Alright, let’s talk about dim sum. I absolutely love it, always have. But getting diagnosed with diabetes a few years back really threw a wrench in things. My first thought was, “Oh man, does this mean no more weekend yum cha?” That wasn’t an option I was willing to accept easily.

So, I started digging into it. What exactly makes traditional dim sum tricky for blood sugar? Well, lots of things, I found out pretty quick. You’ve got:
- Lots of refined white flour in the buns and wrappers.
- Sugar often sneaks into fillings and sauces.
- Plenty of deep-fried items.
- Hidden fats, especially in things with pork.
Okay, knowing the enemy is half the battle, right? My first step was trying to make some modifications at home. I figured if I controlled the ingredients, I’d be safer. I went out and bought some whole wheat flour first, thinking I’d make my own wrappers. That… well, that was an experiment. Let’s just say my wrapping skills need work, and the texture wasn’t quite the same. It was edible, but maybe not the dim sum experience I craved.
Trying Different Fillings
Next, I focused on the fillings. This was more successful. For things like siu mai or dumplings:
- I switched fatty pork for lean ground chicken or turkey.
- Packed them with more vegetables – mushrooms, water chestnuts, chives, cabbage – to bulk them up without adding carbs.
- Cut way back on sugar and used minimal low-sodium soy sauce or tamari for flavor, adding ginger and garlic instead.
Steamed dishes became my best friend. Steamed chicken feet (if not in a super sugary sauce), steamed vegetable dumplings, steamed fish – these were generally better bets.
Eating Out – The Real Challenge
Making it at home is one thing, but the real joy of dim sum is going out, right? The carts, the noise, the variety. So, I had to develop a strategy for restaurants.

My approach became:
- Scan the menu/carts for steamed options first. Steamed greens (like gai lan) with oyster sauce on the side (so I control the amount) became a staple order.
- Ask questions. I wasn’t shy about asking if there was sugar in the marinade for the steamed ribs, for example. Sometimes they know, sometimes they don’t, but it’s worth asking.

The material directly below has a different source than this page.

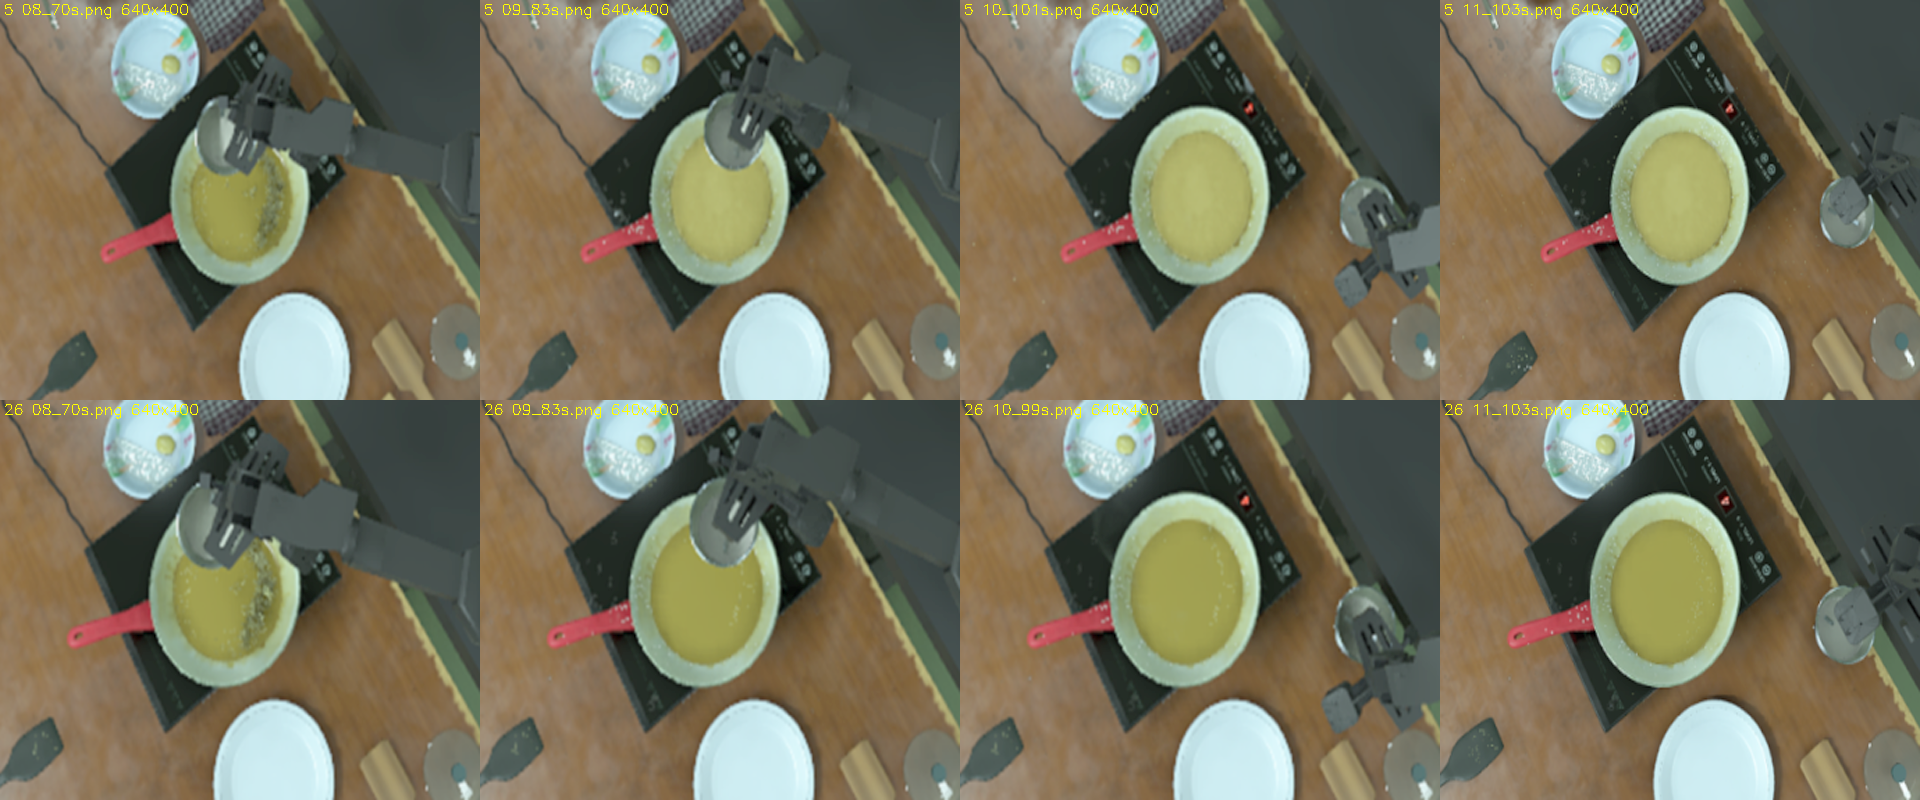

- Focus on protein and veg. Things like steamed tofu dishes, chicken feet (again, watch the sauce), or basic steamed fish balls were better choices than piles of har gow (shrimp dumplings) or char siu bao (BBQ pork buns) because of the wrapper-to-filling ratio.
- Limit the obvious carbs. One small baked char siu bao might be okay, but three or four is asking for trouble. Same with sticky rice – delicious, but a carb bomb. I learned to have just a taste if someone else ordered it.
- Avoid the deep-fried stuff almost entirely. Spring rolls, taro puffs… tasty, but not worth the spike.
- Skip the sweet desserts. Egg tarts, sesame balls – usually a no-go for me now. Green tea became my dessert.
- Portion control is everything. Sharing dishes is key. I never order just for myself; we always get a variety and I take small portions of the things I can manage.
It took some trial and error. I definitely had some blood sugar readings after early attempts that made me rethink my choices for the next time. But I found a way to still enjoy the experience. It’s about making conscious choices, focusing on steaming over frying, bulking up on veggies and lean protein where possible, and being really mindful of portion sizes, especially with anything involving those lovely, fluffy white buns or wrappers. It’s not quite the free-for-all it used to be, but I can still absolutely enjoy dim sum, and that’s what matters.